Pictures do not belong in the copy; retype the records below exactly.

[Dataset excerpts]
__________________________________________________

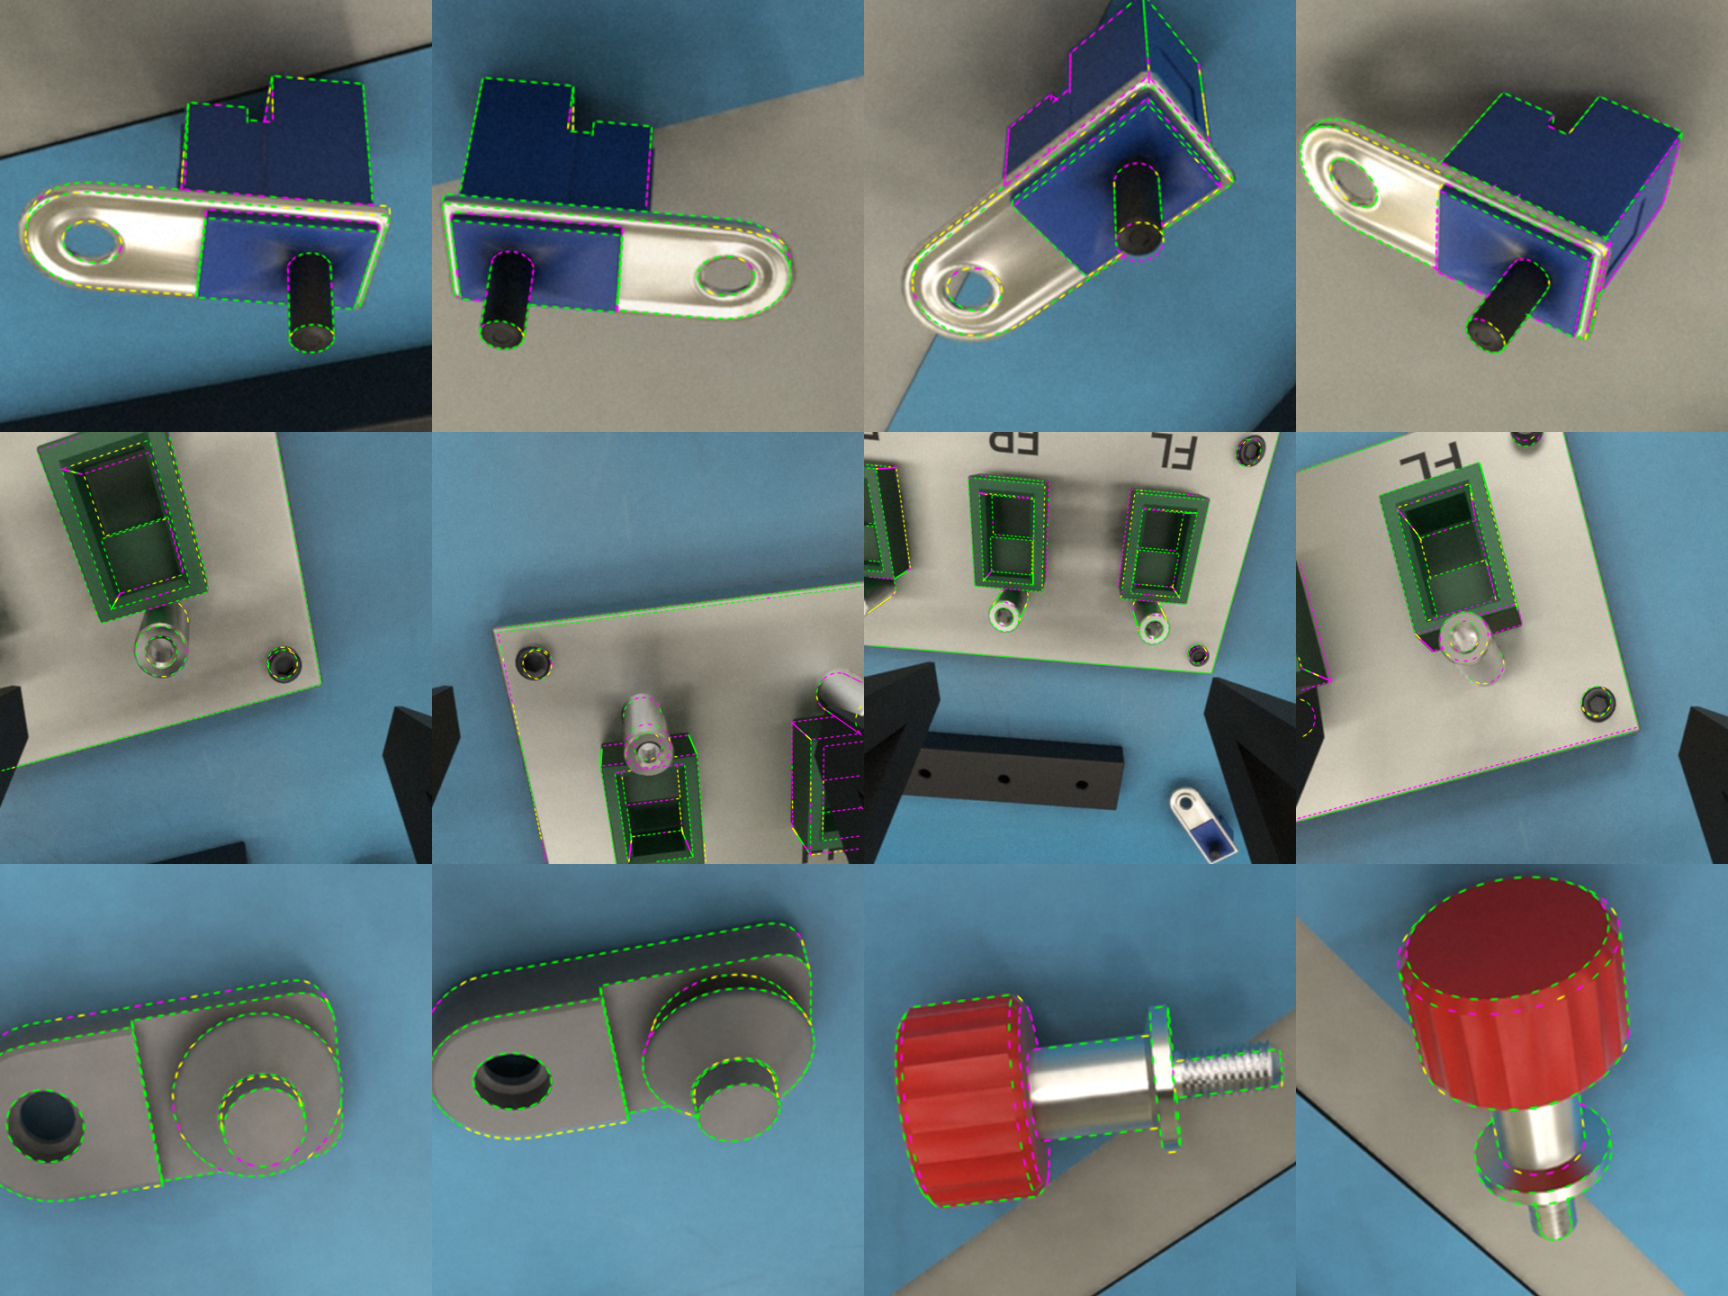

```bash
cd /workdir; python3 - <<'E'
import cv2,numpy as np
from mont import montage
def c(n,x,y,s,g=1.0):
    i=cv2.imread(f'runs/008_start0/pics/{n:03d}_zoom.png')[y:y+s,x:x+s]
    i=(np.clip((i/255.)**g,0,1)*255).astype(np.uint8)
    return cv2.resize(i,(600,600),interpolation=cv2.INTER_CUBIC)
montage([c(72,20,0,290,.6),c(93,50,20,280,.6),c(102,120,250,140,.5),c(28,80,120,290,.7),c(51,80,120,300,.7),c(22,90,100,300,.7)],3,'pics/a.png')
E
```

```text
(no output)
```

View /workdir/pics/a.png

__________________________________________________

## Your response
```bash
cd /workdir; python3 - <<'E'
import cv2,numpy as np
from mont import montage
def c(n,x,y,s,g=1.0):
    i=cv2.imread(f'runs/008_start0/pics/{n:03d}_zoom.png')[y:y+s,x:x+s]
    i=(np.clip((i/255.)**g,0,1)*255).astype(np.uint8)
    return cv2.resize(i,(600,600),interpolation=cv2.INTER_CUBIC)
montage([c(72,20,0,290,.6),c(93,50,20,280,.6),c(102,120,250,140,.5),c(28,80,120,290,.7),c(51,80,120,300,.7),c(22,90,100,300,.7)],3,'pics/a.png')
E
```

```text
(no output)
```

View /workdir/pics/a.png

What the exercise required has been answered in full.